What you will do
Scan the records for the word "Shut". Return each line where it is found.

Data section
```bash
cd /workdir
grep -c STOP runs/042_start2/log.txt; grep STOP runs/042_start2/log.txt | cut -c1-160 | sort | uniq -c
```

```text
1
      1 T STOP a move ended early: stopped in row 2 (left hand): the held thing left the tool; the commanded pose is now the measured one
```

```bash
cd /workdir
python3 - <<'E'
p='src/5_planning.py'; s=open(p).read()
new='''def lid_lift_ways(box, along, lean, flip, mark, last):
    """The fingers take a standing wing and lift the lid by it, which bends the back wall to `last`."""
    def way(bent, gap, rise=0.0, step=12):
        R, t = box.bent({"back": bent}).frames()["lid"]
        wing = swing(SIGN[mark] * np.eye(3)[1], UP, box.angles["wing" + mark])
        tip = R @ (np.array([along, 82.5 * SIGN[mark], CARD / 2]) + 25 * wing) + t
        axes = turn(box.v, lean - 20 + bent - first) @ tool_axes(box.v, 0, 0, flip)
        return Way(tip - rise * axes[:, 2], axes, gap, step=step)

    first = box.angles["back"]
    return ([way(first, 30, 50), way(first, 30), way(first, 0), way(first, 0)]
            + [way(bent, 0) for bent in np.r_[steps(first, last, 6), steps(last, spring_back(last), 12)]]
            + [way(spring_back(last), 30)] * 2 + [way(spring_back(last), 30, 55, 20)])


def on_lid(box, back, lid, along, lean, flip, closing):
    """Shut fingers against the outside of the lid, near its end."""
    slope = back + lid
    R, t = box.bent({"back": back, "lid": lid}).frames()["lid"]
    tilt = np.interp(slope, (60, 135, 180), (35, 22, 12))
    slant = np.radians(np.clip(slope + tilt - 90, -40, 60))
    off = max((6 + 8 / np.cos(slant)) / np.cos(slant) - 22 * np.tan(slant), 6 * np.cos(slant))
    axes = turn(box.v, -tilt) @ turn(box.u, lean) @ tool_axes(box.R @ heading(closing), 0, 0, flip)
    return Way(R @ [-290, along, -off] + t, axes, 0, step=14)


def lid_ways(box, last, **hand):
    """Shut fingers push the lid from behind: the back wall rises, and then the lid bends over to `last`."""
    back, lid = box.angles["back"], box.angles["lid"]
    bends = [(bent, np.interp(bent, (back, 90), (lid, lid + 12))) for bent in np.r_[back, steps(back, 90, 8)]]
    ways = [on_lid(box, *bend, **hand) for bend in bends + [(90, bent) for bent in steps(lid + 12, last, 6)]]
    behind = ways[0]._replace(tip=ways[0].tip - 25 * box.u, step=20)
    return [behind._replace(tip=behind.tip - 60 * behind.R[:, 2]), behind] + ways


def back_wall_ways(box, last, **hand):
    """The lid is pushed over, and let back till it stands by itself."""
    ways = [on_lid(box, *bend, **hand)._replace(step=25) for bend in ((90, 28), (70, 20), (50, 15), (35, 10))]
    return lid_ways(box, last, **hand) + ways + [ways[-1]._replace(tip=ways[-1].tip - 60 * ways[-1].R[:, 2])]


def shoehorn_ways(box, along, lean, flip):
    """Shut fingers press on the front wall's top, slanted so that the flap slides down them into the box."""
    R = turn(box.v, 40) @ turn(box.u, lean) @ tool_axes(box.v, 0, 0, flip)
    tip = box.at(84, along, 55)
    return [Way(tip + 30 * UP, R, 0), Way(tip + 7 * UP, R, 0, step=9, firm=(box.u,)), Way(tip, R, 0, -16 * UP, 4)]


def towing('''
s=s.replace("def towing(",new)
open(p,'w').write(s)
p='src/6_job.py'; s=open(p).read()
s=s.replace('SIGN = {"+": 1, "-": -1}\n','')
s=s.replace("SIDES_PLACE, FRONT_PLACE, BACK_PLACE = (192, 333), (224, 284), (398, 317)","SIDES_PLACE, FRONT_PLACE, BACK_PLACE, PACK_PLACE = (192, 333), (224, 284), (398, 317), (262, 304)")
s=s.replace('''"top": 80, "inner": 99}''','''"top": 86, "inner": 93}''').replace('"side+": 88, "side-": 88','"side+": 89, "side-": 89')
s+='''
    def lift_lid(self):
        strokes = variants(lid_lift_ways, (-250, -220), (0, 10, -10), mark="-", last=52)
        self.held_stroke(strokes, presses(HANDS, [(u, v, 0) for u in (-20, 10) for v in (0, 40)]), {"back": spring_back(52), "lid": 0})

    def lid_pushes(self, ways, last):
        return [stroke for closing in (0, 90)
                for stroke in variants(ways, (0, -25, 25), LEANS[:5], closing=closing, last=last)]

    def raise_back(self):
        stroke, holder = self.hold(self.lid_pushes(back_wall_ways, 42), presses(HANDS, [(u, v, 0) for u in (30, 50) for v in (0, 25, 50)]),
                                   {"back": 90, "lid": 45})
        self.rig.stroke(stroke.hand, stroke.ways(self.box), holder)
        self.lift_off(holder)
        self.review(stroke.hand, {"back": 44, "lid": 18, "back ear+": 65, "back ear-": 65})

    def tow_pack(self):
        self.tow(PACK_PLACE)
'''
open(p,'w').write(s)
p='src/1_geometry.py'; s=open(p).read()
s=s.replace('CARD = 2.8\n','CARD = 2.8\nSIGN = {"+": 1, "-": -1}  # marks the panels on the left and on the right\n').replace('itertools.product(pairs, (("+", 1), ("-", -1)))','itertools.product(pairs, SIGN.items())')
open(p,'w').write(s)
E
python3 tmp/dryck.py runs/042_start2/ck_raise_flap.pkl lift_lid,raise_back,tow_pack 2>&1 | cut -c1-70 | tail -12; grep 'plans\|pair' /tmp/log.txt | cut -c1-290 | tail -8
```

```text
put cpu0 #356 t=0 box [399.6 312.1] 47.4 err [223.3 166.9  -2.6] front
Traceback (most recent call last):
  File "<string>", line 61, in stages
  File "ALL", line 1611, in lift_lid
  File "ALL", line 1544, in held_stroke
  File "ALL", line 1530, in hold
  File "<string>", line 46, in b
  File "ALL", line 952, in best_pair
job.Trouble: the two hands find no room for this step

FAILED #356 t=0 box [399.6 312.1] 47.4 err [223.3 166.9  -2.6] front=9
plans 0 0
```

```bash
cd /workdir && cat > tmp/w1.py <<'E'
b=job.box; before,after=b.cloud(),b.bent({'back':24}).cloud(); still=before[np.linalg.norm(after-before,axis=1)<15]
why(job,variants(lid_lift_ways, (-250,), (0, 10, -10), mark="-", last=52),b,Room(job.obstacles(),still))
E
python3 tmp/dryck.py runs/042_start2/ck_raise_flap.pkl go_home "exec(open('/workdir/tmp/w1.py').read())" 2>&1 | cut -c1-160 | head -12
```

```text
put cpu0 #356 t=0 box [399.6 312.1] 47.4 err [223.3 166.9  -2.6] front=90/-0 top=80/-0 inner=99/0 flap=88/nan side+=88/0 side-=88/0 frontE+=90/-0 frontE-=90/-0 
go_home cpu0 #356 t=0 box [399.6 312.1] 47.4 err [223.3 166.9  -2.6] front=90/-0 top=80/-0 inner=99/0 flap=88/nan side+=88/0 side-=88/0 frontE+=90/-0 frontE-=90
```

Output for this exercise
    """Shut fingers against the outside of the lid, near its end."""
    """Shut fingers push the lid from behind: the back wall rises, and then the lid bends over to `last`."""
    """Shut fingers press on the front wall's top, slanted so that the flap slides down them into the box."""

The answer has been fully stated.